TV review of Sky's new comedy with Samson Kayo and Jane Horrocks

For a show that features crack addicts, multi-vehicle pile-ups and a cardiac arrest, Bloods is surprisingly silly.

Sky’s new paramedic sitcom starts with that heart attack, and co-creator Samson Kayo’s character Maleek accidentally zapping colleague Kevin (Ghost’s Kiel Smith-Bynoe) with the defibrillator. That pretty much sets the the tone for this over-the-top comedy…

After Kevin understandably decides to move on, Maleek is teamed with Jane Horrocks’s Wendy, and so the requisite mismatched partnership is formed. The streetwise South London lone wolf (even if his self-image is largely a delusion built on insecurity) reluctantly sharing his ambulance a homely, naive, and overly-friendly middle-aged divorcee from Nottingham.

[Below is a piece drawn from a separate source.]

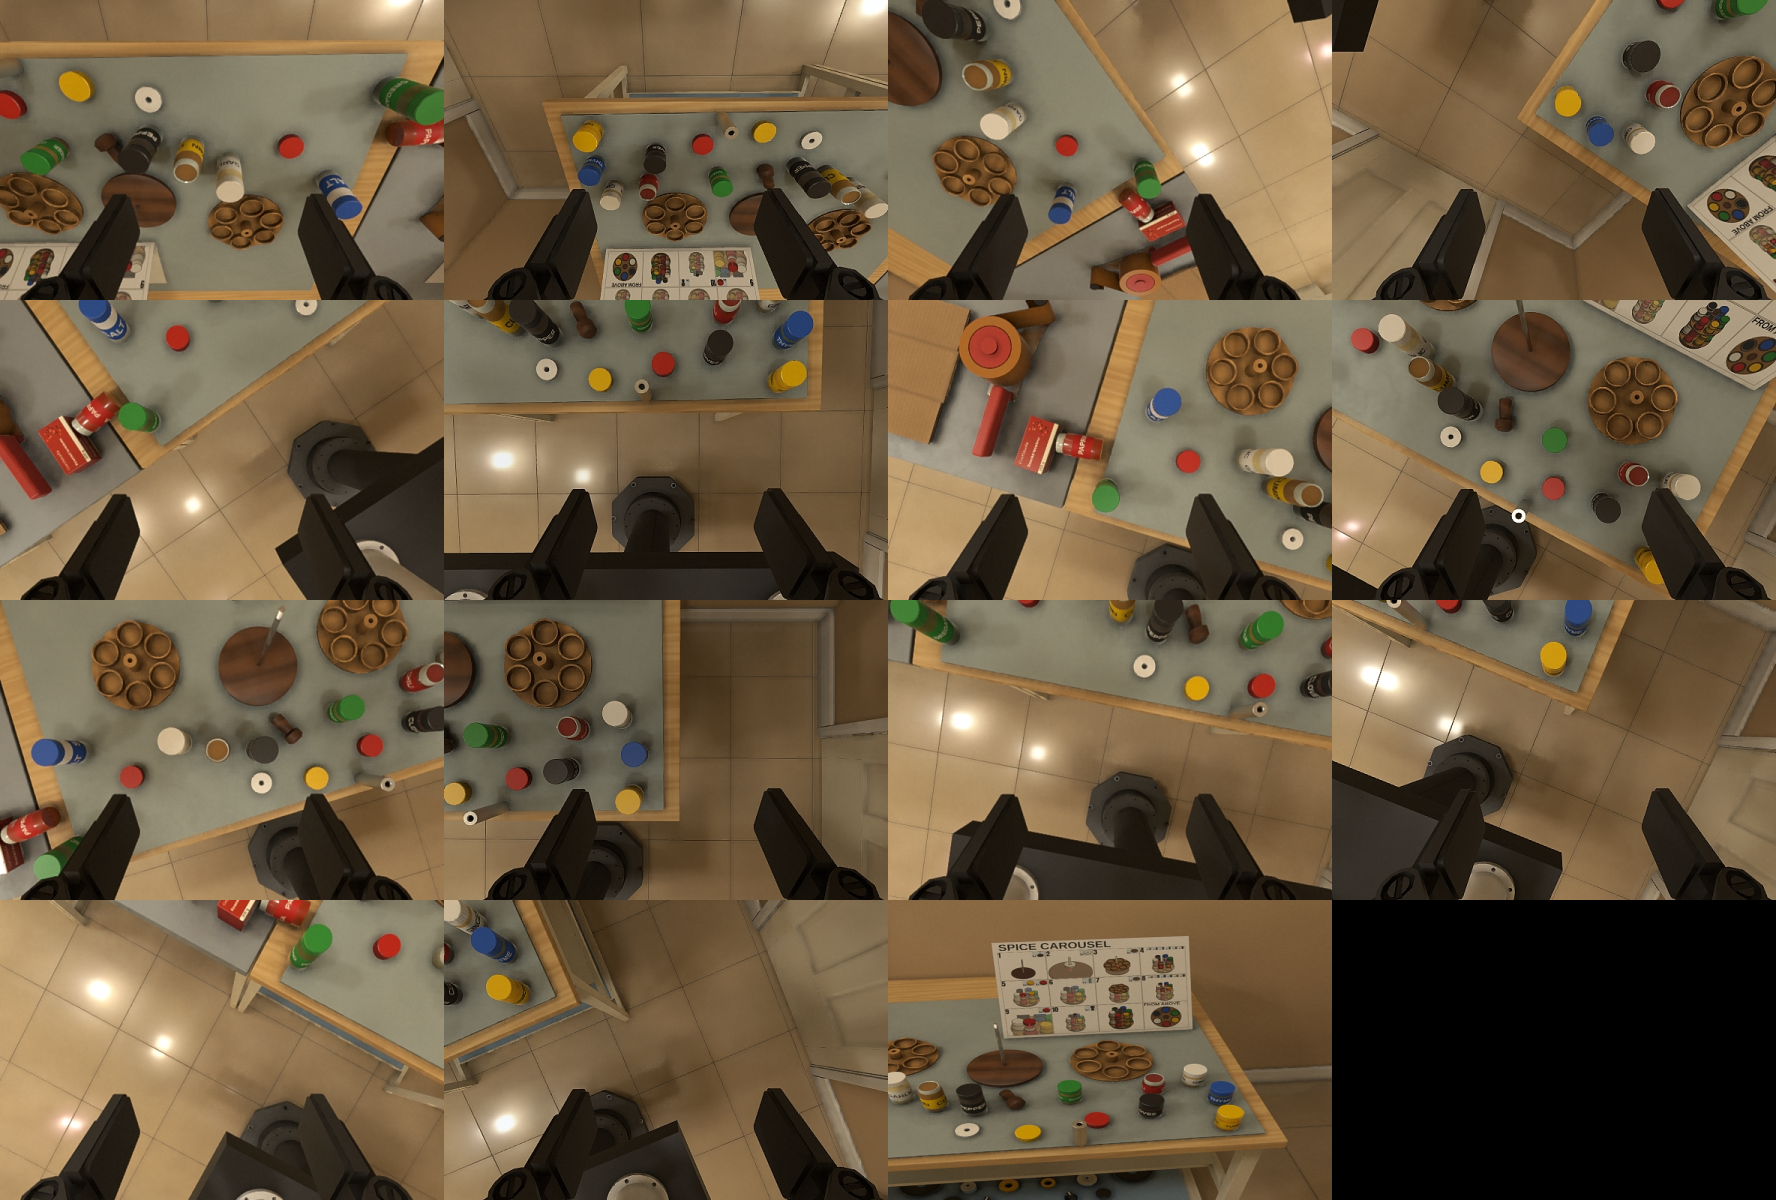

It’s a strong comic contrast, grounding the smart-talking Maleek with a more motherly presence. Though don’t go delving too deeply into the characterisation or plotting: their call-outs are essentially a series of sketches, starting with Wendy’s inappropriately cheery interactions with ‘Crackhead John’, as played by Dustin Demri-Burns in fine, swivel-eyed, spaced-out form. Gritty urban drama, this ain’t.

Instead, Bloods comes out with its comedy sirens blaring, an ensemble cast enthusiastically throwing various comic styles into the heady mix. As the adoring partners Darrel and Darryl, Sam Campbell and Kevin Garry (below) are real scene-stealers, the intensity of their affection adding offbeat surrealism to Maleek and Wendy’s broader quirkiness.

Bloods Darrel and Darryl

Meanwhile, there’s cringe from the clumsy flirtations of hub commander Jo (Lucy Punch), barely concealing her longing for Julian Barrett’s Laurence behind unconvincing faux-laddish banter. He, gloomily mourning his wife, picks up on none of it. However these pained interactions don’t fit so well with the breezy vim of the rest of the half-hour.

For overall there’s a vibrancy to the throwaway one-liners, zinging slang  and brisk pace that gives Bloods the energy of a British Brooklyn Nine-Nine. It’s not yet as tight as its American police-precinct cousin, but is certainly fresh enough and funny enough for those seeking broad, uncomplicated laughs.

• Bloods is on Sky One at 10pm tonight.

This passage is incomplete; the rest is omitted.